Lihat saja Yesus yang lahir dari kesederhanaan telah menunjukkan jalan, kebenaran dan hidup. Pembebasan yang ditawarkan Yesus adalah melepaskan kendali ego dalam wujud iri hati, cemburu, amarah, curiga, nafsu serakah yang bersifat memenjarakan. Gambaran besar pembebasan manusia itu ada dalam karya besar kelepasan belenggu dosa melalui proses penebusan. Itulah bukti anugerah yang luar biasa yang  Allah Bapa berikan kepada dunia dengan mengaruniakan Anak-Nya yang tunggal supaya barang siapa yang percaya kepadaNya tidak binasa melainkan beroleh hidup yang kekal.

Hal duniawi memang menjanjikan popularitas bahkan prestasi gemilang yang akan diakui dengan kebanggaan diri dan kehormatan duniawinya. Namun yang harus diingat adalah belenggu ego bisa banyak menuntut supaya tetap dalam pengakuan pihak lain. Terlalu memanjakan ego akan menciptakan perasaan curiga ketika ada pihak lain yang lebih maju, gelisah kalau ada yang menyaingi, marah kalau kedudukannya diusik, dan sederet emosi negatif lainnya.

Emosi itu membelenggu, hidup terikat, dan ada dalam ketidak-nyamanan. Namun dengan kesederhanaan, manusia bisa memilih hidup dalam kasih yang menyelamatkan. Jalan pun ditunjukkan mana jalan yang benar supaya hidup tidak lagi memenangkan ego tetapi menyajikan kebenaran dalam Kristus Yesus yang hakiki.
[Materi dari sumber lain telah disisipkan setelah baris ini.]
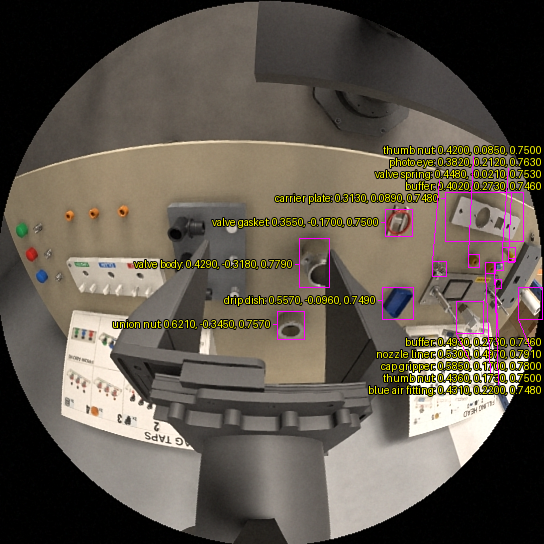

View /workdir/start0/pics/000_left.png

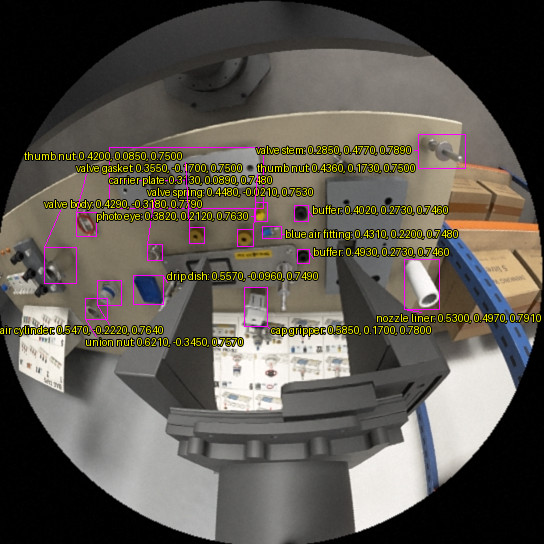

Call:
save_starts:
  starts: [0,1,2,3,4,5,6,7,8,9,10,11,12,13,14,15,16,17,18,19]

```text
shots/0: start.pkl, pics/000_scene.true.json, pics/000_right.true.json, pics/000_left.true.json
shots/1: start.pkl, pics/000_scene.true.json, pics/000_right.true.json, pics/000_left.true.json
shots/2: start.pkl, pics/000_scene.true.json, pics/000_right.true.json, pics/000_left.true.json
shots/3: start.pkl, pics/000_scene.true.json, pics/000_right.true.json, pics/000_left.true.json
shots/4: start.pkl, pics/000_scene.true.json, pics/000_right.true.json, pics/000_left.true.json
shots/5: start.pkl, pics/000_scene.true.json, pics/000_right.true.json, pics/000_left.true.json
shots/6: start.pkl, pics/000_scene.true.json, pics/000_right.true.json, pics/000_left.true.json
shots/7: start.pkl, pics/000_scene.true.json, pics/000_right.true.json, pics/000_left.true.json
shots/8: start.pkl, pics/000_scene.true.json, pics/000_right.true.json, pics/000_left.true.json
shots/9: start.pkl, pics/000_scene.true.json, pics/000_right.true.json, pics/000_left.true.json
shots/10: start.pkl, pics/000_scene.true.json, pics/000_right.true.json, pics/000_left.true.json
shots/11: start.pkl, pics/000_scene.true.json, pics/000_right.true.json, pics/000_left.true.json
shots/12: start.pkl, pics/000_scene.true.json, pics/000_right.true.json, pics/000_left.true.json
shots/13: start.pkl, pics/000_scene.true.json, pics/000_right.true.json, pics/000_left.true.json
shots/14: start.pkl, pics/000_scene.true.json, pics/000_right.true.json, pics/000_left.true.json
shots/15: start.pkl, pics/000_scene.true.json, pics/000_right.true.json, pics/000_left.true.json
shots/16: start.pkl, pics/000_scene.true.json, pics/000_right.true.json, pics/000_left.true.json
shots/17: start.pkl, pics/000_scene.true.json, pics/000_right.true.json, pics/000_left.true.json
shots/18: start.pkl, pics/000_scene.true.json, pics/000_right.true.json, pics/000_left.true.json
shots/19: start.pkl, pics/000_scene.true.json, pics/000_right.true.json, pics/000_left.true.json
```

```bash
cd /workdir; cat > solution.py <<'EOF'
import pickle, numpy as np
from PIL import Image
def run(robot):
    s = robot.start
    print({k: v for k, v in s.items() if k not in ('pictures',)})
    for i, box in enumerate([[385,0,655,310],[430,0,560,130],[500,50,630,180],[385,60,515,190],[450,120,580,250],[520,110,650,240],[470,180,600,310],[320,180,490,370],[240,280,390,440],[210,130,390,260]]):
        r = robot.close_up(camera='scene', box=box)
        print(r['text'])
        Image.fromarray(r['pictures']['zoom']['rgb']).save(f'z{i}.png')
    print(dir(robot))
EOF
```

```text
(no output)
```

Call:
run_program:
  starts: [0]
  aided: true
Karena dari kelahiran Yasus ke dunia ternyata ada  pembebasan dari  perbudakan dosa menuju kemerdekaan abadi dalam diri setiap orang yang percaya.

Kini manusia boleh lebih semangat lagi untuk meraih tujuan hidup bahkan bekerja keras untuk berprestasi namun tujuannya untuk menyenangkan hati Tuhan saja. Itulah hidup yang sudah ditangkap Yesus, ia akan selalu berprestasi namun tidak menuntut pengakuan orang lain, tidak untuk kebanggaan diri, dan bukan untuk kehormatan duniawi. Bila demikian maka berprestasi merupakan harapan setiap orang percaya yang apabila diraihnya, hasilnya pun membebaskan.